The extent of a trustee’s obligation to provide information to beneficiaries has been a continuing source of frustration for trustees, particularly those whose discretionary decisions may be challenged. Recently the Court of Appeal clarified the nature and extent of this obligation, and the beneficiary’s corresponding rights.
Ivan Erceg, the bankrupt brother of the late Michael Erceg (the owner of Independent Liquor), recently took his quest for disclosure of trust information to the Court of Appeal. He requested information relating to two trusts established by Michael Erceg, which were wound up in December 2010. No distribution had been made to Ivan. When Ivan was discharged from bankruptcy he requested that the trustees give him documents about the winding up of the trust and distribution of the assets. The trustees, in the unenviable position of having to decide whether to give a potential troublemaker ammunition, refused this disclosure. Ivan then applied to the court for orders demanding extensive information. The High Court refused his application, and the Court of Appeal upheld this result.
The Court of Appeal observed, amongst other things, that there is no presumption for or against disclosure of trust information. Each case will turn on its facts. However, it found the following factors should influence trustees’ decision-making when deciding what, if any, information should be disclosed to a beneficiary:
- Issues of personal or commercial confidentiality
- The nature of the beneficiary’s interest
- The competing interests of the beneficiary seeking disclosure, and those of the trustees and the other beneficiaries
- Whether disclosure can be in full
or in part (that is, in redacted form)
- Whether safeguards are required on the use of information (for example, agreements about confidentiality)
- The effect of disclosure on family relationships and the relationship between the applicant and trustees, and
- The nature and the context of the application for disclosure.
Where the trust is large or significant decisions are to be made, it may be wise for trustees to get independent advice about disclosure. Often agreement can be reached between the beneficiary and the trustee about appointing an independent person to consider the information that is to be disclosed. Trustees may also apply to the High Court for directions. However, there can be significant cost in doing this, so it should usually be a last resort.

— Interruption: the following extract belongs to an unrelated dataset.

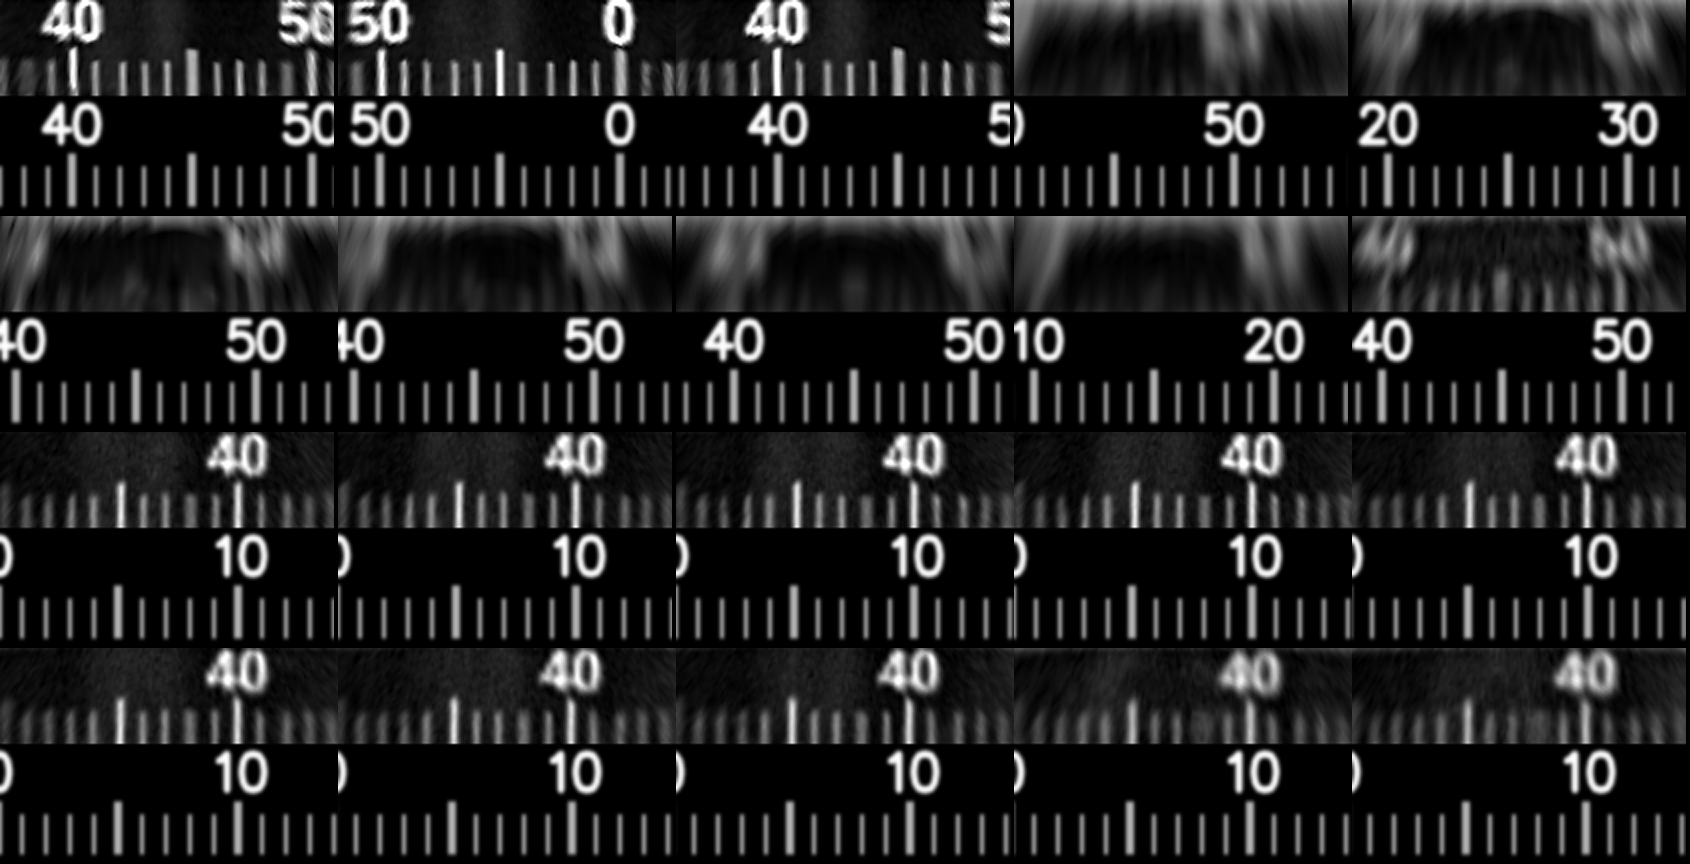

Beneficiaries’ rights to trust information have become so important that the Law Commission’s proposed new Trusts Act addresses the issue. The proposed legislation will create a presumption of disclosure to ‘qualifying beneficiaries’, who include any beneficiary who the trustees believe the settlor intended to have a realistic possibility of receiving trust property. Trustees will be required to notify such beneficiaries that they are beneficiaries of the trust, and the proposed Act creates a presumption in favour of disclosure. The list of factors the trustees must consider when deciding whether, and to what extent, to disclose information is very similar to that laid out by the Court of Appeal in Erceg v Erceg.
The Supreme Court has granted leave for the Erceg case to be appealed. However, depending on when a new Trusts Act is passed, the effect of the Supreme Court decision may be short-lived.
The issue of beneficiaries’ rights in relation to trust property is controversial. If trustees are uncertain about what they should disclose to beneficiaries, it would be wise to seek professional advice.